Agreed, gotta wonder about this entire study. You can find partial definitions in Introduction (p2,3) [see the PsyArXiv link]. Just skimming it raises all sorts of serious questions about the participants and the authors' subjective definitions of "task" and "rest". Forcing participants to stare at the wall is not "rest", more like "enforced boredom" or "isolation". A gambling "task" or a facial recognition "task" are seriously different. And for the gambling task, presumably the outcome of the gambling and the reward/loss had an effect on affect, even if there was no money being gambled in this particular case.
> Introduction (p2,3):
The participants were "19 large and varied cohorts, totaling 116 healthy and depressed adolescents recruited in person, 1,913 adults recruited online from across the United States, and 26,896 participants performing a gambling task in a mobile app."
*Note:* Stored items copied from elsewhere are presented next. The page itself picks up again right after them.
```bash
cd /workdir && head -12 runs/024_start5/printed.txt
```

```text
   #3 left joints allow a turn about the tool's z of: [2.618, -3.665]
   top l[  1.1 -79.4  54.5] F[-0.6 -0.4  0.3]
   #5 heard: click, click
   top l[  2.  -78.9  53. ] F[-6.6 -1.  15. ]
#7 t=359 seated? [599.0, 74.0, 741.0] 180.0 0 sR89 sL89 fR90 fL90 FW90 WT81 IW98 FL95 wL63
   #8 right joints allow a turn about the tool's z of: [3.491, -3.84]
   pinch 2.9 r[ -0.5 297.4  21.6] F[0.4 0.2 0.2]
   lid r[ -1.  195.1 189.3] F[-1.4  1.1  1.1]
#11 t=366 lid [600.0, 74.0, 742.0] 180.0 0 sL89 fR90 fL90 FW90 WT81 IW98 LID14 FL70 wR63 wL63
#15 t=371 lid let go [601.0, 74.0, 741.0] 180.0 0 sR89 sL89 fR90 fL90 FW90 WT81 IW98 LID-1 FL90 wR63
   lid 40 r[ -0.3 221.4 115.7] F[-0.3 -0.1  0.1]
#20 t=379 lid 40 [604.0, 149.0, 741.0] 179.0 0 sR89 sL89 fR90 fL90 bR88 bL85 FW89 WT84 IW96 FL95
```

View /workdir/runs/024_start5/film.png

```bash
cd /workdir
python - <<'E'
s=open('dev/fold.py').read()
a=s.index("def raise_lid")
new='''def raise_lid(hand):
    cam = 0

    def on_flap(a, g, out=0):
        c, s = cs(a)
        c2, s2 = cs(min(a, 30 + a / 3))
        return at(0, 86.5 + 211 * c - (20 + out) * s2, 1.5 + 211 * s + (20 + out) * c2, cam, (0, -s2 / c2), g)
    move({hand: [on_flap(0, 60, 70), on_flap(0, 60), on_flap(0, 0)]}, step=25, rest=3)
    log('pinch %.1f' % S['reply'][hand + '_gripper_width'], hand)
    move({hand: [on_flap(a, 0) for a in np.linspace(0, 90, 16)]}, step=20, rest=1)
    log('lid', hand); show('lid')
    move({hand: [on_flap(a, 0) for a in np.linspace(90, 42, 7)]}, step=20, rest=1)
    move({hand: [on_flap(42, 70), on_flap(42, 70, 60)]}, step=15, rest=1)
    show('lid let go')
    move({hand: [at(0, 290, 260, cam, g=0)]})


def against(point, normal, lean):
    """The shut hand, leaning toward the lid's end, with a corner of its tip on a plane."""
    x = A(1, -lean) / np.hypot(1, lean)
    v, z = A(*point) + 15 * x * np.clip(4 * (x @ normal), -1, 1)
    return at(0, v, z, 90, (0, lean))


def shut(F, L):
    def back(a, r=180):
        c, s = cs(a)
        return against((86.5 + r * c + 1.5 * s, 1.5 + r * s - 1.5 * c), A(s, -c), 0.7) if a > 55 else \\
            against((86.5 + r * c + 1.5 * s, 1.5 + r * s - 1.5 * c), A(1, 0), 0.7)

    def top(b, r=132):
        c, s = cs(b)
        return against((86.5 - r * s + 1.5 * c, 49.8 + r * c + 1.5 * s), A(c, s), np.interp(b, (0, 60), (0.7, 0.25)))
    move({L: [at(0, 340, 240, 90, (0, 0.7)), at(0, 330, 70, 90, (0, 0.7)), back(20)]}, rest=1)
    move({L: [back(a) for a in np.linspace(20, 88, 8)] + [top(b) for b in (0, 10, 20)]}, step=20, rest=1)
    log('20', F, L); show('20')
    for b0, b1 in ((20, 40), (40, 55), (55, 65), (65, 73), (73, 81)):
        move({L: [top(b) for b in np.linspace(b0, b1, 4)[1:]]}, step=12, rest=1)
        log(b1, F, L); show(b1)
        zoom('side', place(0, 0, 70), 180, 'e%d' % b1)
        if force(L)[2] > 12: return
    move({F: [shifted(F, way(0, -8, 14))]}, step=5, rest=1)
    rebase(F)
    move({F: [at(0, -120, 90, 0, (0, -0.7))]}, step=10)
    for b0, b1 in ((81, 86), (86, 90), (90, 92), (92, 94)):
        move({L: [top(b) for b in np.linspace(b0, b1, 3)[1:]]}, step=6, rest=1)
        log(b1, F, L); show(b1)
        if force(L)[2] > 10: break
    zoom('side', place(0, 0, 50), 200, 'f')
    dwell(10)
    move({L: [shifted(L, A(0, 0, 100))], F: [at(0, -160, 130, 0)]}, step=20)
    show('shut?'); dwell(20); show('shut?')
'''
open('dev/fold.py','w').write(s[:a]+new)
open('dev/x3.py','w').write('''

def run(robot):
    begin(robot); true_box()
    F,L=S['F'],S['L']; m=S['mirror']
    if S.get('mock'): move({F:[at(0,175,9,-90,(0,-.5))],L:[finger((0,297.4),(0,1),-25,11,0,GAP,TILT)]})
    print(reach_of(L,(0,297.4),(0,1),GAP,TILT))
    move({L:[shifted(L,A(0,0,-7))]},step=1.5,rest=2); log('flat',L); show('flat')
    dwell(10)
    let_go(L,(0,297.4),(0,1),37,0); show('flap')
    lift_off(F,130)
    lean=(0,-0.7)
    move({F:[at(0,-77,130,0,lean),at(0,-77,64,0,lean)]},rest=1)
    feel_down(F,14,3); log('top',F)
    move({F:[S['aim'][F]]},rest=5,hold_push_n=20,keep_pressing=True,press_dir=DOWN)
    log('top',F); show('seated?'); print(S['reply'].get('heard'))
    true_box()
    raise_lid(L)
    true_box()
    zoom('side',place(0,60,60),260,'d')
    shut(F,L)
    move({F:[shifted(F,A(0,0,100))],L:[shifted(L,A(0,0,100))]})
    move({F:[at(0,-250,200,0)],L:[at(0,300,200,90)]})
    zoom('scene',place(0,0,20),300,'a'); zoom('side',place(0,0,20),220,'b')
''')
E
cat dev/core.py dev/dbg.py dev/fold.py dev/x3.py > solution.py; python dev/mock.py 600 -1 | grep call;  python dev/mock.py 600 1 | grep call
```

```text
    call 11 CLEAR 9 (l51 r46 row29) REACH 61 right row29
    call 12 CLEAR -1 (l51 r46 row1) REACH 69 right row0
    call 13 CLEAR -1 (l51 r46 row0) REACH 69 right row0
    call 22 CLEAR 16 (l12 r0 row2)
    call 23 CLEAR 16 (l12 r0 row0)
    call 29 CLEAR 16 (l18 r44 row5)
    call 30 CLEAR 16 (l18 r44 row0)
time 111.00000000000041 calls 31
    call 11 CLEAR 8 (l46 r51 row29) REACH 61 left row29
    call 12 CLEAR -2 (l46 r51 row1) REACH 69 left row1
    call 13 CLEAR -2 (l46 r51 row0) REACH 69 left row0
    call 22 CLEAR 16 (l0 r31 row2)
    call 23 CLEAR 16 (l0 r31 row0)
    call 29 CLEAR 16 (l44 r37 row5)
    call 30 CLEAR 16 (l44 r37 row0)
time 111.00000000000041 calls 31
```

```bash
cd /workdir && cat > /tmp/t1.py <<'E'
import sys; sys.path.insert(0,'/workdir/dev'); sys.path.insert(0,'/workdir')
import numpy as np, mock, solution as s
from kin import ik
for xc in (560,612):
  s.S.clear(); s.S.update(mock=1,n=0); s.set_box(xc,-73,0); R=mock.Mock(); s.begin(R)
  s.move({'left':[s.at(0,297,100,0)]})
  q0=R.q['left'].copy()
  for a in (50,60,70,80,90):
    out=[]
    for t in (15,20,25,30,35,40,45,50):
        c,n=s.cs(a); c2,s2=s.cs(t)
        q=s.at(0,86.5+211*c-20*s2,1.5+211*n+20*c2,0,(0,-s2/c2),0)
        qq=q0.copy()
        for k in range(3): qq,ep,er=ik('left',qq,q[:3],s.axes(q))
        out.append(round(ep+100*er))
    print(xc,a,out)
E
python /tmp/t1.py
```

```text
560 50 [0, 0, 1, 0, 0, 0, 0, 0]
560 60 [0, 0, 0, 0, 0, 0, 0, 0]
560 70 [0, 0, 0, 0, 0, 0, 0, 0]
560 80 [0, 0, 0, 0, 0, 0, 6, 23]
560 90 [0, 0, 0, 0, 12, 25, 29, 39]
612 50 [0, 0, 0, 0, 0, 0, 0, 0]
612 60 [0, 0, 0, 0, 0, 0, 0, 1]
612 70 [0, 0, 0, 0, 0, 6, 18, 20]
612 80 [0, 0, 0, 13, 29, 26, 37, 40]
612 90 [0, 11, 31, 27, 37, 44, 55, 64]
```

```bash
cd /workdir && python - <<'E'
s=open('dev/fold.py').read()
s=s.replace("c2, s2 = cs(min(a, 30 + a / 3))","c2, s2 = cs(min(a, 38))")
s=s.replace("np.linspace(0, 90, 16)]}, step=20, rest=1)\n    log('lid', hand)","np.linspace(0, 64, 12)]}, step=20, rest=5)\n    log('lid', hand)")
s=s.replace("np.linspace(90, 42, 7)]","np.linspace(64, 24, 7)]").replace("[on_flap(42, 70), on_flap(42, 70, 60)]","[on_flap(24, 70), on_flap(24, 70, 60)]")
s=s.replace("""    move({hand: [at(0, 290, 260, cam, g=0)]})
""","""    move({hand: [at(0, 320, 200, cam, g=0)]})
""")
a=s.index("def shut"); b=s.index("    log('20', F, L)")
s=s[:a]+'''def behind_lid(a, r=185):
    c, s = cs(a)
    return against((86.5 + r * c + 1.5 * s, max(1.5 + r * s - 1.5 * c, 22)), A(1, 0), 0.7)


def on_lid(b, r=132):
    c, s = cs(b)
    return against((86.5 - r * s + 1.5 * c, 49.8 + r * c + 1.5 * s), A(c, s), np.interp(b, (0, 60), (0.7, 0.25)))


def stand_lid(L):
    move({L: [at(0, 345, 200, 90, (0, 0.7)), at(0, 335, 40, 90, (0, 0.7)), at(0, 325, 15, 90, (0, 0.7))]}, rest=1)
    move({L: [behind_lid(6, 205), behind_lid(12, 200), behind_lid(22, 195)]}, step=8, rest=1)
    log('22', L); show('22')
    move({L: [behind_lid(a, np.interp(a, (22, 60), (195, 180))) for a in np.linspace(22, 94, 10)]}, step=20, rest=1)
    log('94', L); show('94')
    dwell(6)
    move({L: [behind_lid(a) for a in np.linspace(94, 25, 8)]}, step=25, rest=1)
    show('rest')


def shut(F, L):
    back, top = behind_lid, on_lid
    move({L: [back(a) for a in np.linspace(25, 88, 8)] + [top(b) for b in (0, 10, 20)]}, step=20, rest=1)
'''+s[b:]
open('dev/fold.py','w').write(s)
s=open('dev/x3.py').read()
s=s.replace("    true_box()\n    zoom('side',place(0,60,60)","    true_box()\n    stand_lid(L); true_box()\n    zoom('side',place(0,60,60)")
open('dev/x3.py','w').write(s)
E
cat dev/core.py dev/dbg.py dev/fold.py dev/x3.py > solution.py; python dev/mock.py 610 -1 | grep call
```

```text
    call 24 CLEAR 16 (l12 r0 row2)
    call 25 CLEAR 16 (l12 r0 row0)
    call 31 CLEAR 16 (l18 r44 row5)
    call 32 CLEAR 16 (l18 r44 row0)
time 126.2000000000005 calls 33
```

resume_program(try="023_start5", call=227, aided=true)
> An important but implicit notion amongst behavioural and affective scientists is that each participant has a baseline mood or affective state that will remain constant during an experiment or only vary with emotionally salient events. Mood is modelled as a discounted sum of rewards and punishments, but many models hold that the time scale over which these events unfold is irrelevant and the passage of time itself has no effect on mood.
>
This assumption of a constant affective background has profound methodological implications for psychological experiments. First, consider a “resting state” functional brain scan in which a participant is asked to stare at a fixation cross. Based on the constant affective background assumption, comparisons of resting-state neuroimaging data between (for example) depressed and non-depressed participants are thought to reveal differences in their task-general traits, rather than their response to experimentally imposed rest periods.
> Second, consider an event-related design, such as a gambling or face recognition task, during which participants experience stimuli (wins or losses) that elicit emotional reactions. When analysing these data, responses to task stimuli are thought to occur on top of (and are often contrasted to) the affective baseline, which is presumed to be time-invariant.
> ...
> We find that participants’ mood worsened considerably during rest periods and simple tasks, an effect we call “Mood Drift Over Time” (“mood drift” for short). This downward mood drift was replicated in 19 large and varied cohorts, totaling 116 healthy and depressed adolescents recruited in person, 1,913 adults recruited online from across the United States, and 26,896 participants performing a gambling task in a mobile app. It was not observed when participants freely chose their own activities. We show that mood drift is related to, but not a trivial extension of, the existing constructs of boredom and mind-wandering. We show that mood drift slopes are positively correlated with reward sensitivity and that this relationship is moderated by overall life happiness. These findings may have profound implications for experimental design and interpretation in affective science ..."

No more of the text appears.